SIGNIFICANCE: »Particularly elegant and distinguished Federation style house. Owners important German Lutheran pioneers. Landmark building on highway

STATEMENT OF SIGNIFICANCE

Kenmure

86 George Street

This Federation style house has local significance as the home of Frederick Heller, jeweller, and his wife, Sarah Jane, In 1905, Mrs Heller is shown as the owner (possibly because of the anti-German agitation of the time) and Frederick as the occupier. ([i]) The previous year the property was rated as vacant land. ([ii]) Heller may have had associations with the German Lutheran community in the Hamilton district as a descendant of Maria Heller, a German Lutheran prophetess, who was admitted to the Hamilton Lutheran congregation in 1876. She married Ernst Scholz, living at nearby Hochkirch until her death in 1906. Hochkirch, or German Town, became known as Tarrington in 1918, as a result of anti-German sentiment. ([iii])

The house is a particularly distinguished and elegant exercise in the Federation style.
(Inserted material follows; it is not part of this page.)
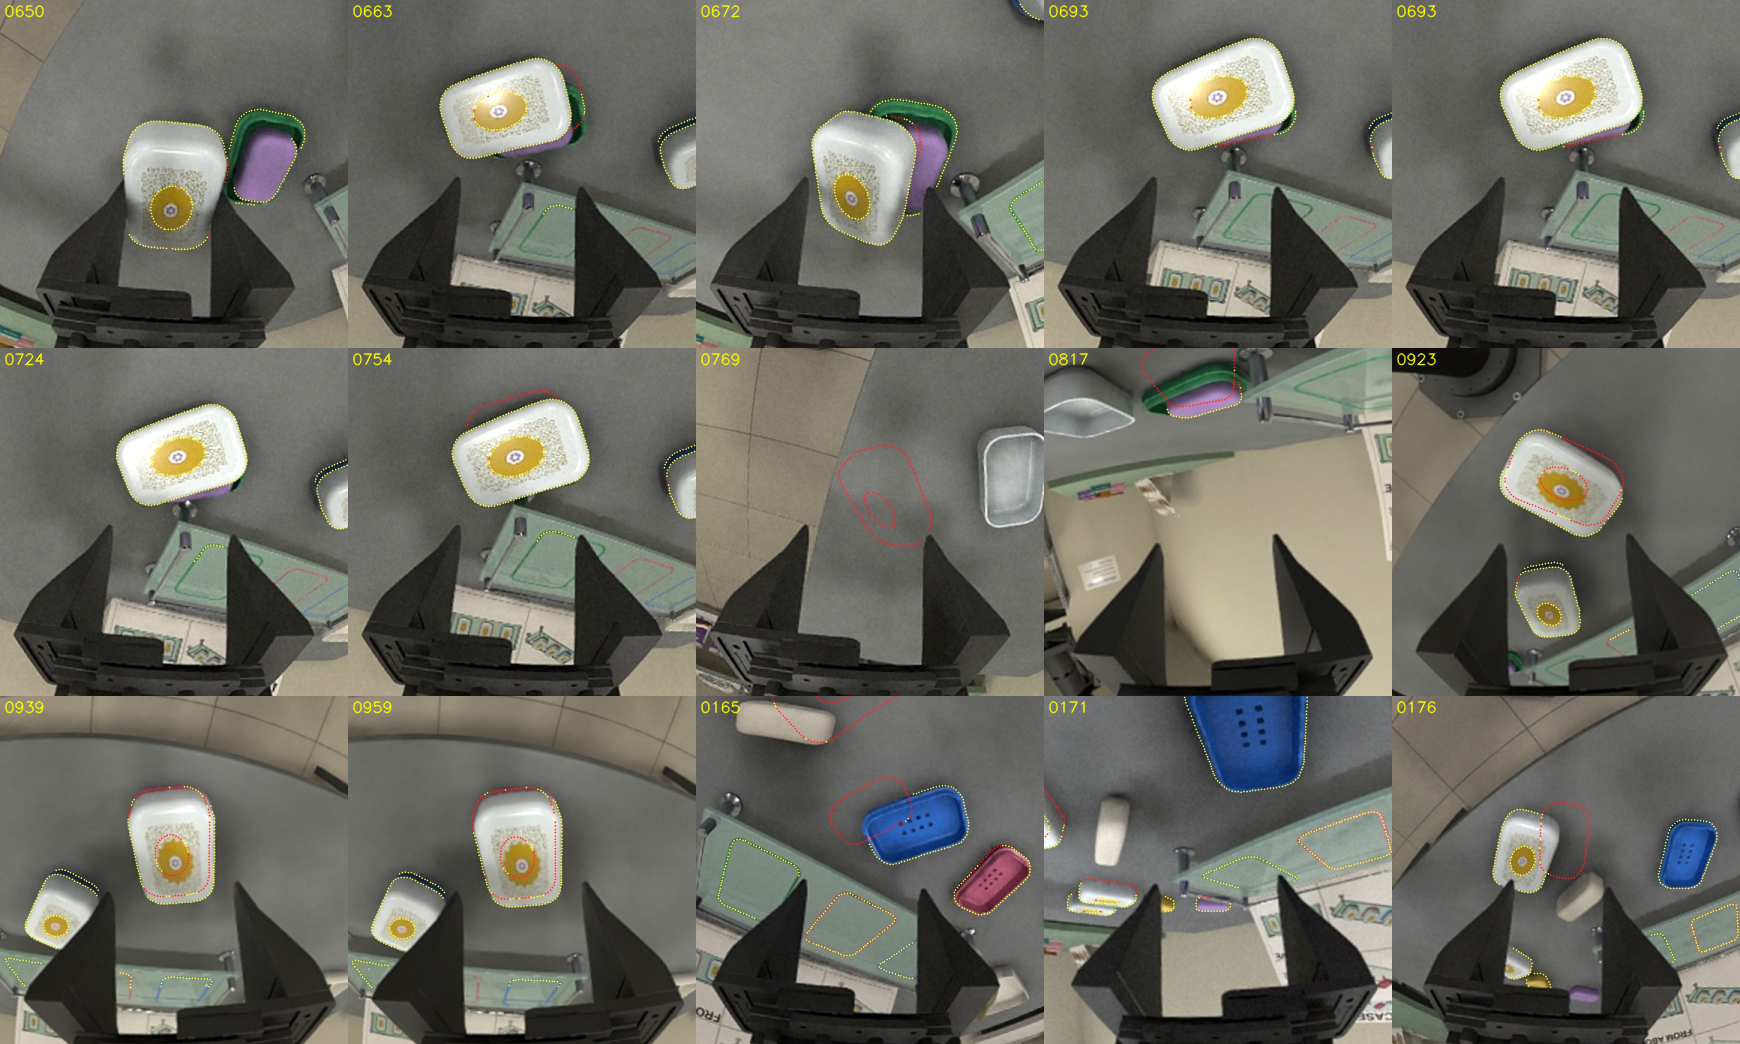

It shows an emphasis on the roofline and the diagonal, both set off by the spire and perpendicular axes of the gables. The materials used are also typical and, in the case of the pressed cement sheet roof tiles, innovative. It contrasts with Lyndhurst, 4 McIntyre Street and the house at 18 McIntyre Street which were built at the same time. The remnants of the original garden complement the house. It survives significantly intact and in excellent condition. It is critical to the streetscape.

[i] Hamilton Rate Book 1905, No. 1217 (house, NAV 50 pounds).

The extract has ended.